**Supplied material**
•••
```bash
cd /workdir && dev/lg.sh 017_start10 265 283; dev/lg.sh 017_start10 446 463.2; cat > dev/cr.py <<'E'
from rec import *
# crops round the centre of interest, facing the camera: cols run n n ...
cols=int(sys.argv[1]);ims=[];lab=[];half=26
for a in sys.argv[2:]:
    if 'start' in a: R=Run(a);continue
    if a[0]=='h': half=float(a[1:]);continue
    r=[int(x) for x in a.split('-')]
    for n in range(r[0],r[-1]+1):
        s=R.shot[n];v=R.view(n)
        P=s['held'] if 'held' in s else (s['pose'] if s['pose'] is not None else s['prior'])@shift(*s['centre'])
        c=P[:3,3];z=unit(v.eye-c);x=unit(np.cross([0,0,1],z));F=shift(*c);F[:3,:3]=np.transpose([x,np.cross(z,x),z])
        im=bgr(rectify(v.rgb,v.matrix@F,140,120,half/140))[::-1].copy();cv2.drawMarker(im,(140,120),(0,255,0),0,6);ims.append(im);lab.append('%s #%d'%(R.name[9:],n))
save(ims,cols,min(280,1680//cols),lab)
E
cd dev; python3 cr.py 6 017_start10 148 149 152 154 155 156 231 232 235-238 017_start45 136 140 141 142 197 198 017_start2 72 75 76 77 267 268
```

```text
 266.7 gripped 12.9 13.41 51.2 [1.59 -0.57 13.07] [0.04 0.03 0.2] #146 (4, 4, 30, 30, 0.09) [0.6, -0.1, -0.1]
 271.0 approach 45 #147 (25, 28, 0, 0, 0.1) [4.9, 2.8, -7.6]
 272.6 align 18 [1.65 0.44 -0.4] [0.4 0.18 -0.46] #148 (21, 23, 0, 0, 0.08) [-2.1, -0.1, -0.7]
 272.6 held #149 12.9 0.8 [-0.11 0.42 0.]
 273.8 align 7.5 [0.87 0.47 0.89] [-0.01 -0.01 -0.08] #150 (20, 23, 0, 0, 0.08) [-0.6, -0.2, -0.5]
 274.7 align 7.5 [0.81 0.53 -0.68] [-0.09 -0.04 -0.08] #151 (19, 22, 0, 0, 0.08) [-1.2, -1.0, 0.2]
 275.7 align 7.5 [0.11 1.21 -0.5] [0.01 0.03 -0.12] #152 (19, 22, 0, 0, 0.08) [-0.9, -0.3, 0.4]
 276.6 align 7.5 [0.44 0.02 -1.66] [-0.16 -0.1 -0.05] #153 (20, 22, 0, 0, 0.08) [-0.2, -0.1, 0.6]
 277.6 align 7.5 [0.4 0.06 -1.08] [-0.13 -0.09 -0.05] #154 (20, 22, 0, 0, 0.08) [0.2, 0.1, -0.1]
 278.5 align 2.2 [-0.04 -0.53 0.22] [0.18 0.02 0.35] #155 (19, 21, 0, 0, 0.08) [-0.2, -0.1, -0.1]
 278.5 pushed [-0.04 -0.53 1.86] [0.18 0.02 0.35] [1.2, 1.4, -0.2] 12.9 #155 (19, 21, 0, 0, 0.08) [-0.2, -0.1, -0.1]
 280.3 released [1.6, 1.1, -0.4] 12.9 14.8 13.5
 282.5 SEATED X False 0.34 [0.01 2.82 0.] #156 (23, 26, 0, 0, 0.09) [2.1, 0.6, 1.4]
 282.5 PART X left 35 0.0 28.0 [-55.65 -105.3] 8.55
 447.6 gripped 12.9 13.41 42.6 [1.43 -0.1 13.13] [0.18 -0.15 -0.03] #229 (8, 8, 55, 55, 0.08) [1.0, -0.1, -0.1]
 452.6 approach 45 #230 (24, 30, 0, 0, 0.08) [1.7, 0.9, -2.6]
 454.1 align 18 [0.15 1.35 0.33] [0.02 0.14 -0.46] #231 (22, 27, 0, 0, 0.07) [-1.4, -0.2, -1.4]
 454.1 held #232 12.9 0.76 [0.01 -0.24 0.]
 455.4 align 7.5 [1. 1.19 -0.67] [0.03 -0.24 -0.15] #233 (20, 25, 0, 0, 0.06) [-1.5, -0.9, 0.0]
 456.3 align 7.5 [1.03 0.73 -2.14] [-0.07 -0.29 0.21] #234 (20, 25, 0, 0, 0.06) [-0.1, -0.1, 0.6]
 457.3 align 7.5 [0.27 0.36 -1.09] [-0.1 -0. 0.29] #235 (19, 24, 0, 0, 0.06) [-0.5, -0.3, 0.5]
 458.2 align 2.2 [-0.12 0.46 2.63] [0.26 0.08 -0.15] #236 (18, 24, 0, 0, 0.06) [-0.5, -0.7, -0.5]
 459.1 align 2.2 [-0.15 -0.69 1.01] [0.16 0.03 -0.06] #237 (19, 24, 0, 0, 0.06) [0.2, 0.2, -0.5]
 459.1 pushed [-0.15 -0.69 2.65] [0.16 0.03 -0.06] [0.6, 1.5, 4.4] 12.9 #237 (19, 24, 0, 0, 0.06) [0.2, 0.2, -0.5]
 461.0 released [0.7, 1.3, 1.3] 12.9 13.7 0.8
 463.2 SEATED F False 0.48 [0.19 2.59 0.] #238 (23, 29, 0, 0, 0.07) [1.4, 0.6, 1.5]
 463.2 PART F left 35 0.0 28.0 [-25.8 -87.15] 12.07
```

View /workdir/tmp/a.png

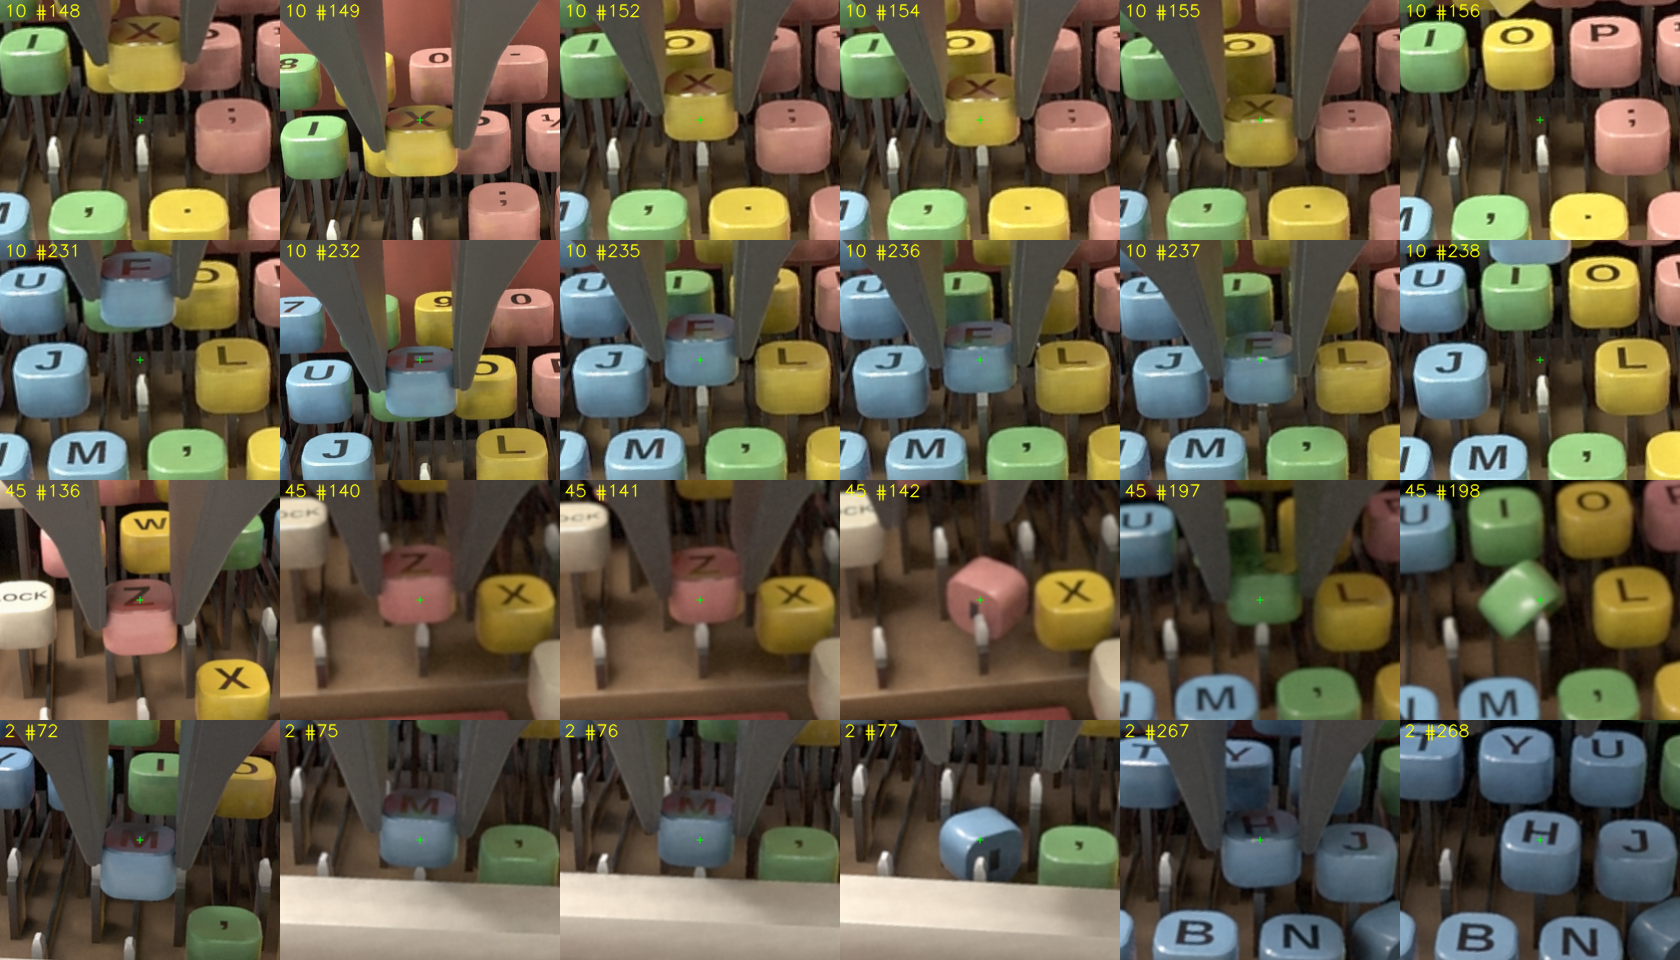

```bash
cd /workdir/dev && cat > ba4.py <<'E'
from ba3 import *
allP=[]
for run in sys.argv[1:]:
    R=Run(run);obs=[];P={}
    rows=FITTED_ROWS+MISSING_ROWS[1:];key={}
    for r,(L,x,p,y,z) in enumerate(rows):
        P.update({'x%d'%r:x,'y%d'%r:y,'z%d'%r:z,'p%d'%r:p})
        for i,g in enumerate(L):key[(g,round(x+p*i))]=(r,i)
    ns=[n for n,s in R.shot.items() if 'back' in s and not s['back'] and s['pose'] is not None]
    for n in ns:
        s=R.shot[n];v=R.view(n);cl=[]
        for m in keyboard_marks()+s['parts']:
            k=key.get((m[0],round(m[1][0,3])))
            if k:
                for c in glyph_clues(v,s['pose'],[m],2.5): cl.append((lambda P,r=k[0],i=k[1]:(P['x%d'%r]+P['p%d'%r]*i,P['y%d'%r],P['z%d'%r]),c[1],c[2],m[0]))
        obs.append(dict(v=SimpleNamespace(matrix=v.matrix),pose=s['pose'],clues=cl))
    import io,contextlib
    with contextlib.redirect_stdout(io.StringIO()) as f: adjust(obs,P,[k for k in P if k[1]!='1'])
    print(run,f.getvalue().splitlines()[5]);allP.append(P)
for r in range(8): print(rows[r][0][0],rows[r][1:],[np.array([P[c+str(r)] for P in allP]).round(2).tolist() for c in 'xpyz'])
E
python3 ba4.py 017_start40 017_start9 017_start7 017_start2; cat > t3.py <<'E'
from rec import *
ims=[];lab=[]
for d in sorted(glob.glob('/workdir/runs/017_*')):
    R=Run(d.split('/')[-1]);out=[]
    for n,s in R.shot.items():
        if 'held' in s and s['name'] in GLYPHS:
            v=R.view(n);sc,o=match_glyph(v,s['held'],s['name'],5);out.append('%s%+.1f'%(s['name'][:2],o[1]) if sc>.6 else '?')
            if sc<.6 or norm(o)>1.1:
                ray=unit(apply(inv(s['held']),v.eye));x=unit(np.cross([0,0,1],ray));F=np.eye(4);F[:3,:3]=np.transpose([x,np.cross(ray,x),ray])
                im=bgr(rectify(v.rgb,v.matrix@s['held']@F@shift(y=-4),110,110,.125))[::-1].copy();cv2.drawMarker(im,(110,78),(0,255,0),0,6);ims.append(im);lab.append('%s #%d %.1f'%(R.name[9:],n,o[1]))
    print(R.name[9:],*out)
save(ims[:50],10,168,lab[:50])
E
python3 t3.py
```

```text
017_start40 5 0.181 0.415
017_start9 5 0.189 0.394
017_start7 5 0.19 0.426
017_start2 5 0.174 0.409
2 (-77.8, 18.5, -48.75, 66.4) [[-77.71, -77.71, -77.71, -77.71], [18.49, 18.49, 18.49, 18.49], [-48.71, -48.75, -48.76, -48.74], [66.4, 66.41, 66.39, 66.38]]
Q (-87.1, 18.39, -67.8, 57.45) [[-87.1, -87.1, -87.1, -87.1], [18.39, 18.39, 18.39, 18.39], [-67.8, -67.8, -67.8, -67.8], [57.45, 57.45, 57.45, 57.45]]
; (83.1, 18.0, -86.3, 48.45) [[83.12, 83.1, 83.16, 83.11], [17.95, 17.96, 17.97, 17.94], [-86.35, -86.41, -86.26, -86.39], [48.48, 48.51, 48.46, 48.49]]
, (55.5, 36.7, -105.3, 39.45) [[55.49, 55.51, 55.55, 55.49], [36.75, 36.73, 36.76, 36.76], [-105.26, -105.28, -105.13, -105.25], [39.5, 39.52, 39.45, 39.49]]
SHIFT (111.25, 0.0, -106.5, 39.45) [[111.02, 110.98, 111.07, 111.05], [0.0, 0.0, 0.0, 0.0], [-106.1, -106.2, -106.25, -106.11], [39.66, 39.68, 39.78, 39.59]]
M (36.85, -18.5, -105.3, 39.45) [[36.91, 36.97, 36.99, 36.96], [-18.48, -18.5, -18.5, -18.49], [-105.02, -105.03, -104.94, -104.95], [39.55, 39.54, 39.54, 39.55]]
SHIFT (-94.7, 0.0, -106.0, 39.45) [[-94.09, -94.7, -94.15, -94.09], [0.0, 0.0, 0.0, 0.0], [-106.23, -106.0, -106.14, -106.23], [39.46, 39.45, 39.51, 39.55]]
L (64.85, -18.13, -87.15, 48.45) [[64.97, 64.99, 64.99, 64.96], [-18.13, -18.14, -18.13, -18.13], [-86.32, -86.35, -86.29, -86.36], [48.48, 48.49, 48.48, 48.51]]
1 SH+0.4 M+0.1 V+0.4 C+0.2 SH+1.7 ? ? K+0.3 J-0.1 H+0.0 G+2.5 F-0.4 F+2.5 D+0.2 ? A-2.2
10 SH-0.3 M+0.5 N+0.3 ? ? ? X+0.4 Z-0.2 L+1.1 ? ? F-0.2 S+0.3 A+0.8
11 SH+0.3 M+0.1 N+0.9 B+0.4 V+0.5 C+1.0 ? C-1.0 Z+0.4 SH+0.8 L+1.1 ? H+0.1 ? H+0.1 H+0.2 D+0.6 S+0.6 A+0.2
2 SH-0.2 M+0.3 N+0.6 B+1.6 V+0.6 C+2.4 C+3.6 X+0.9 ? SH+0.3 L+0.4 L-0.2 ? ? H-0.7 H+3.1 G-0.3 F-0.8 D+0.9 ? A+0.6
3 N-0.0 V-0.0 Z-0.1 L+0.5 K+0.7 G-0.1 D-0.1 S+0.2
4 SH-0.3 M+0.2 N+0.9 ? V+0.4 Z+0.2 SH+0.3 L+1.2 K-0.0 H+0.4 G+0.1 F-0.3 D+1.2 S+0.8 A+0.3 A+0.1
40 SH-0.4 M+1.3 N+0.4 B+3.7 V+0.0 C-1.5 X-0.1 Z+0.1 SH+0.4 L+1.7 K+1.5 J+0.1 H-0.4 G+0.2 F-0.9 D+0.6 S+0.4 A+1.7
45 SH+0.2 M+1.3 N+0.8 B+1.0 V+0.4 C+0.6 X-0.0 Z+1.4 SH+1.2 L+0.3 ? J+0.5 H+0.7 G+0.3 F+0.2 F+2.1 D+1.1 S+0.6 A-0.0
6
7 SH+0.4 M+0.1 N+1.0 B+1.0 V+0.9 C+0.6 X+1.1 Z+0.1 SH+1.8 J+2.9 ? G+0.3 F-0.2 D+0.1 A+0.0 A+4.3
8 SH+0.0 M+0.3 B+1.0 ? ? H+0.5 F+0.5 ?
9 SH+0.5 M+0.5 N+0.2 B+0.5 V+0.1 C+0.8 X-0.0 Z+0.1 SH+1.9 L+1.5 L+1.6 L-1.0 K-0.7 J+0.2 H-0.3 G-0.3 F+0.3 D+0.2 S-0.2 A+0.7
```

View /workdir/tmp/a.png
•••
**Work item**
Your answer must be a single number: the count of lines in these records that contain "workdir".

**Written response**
5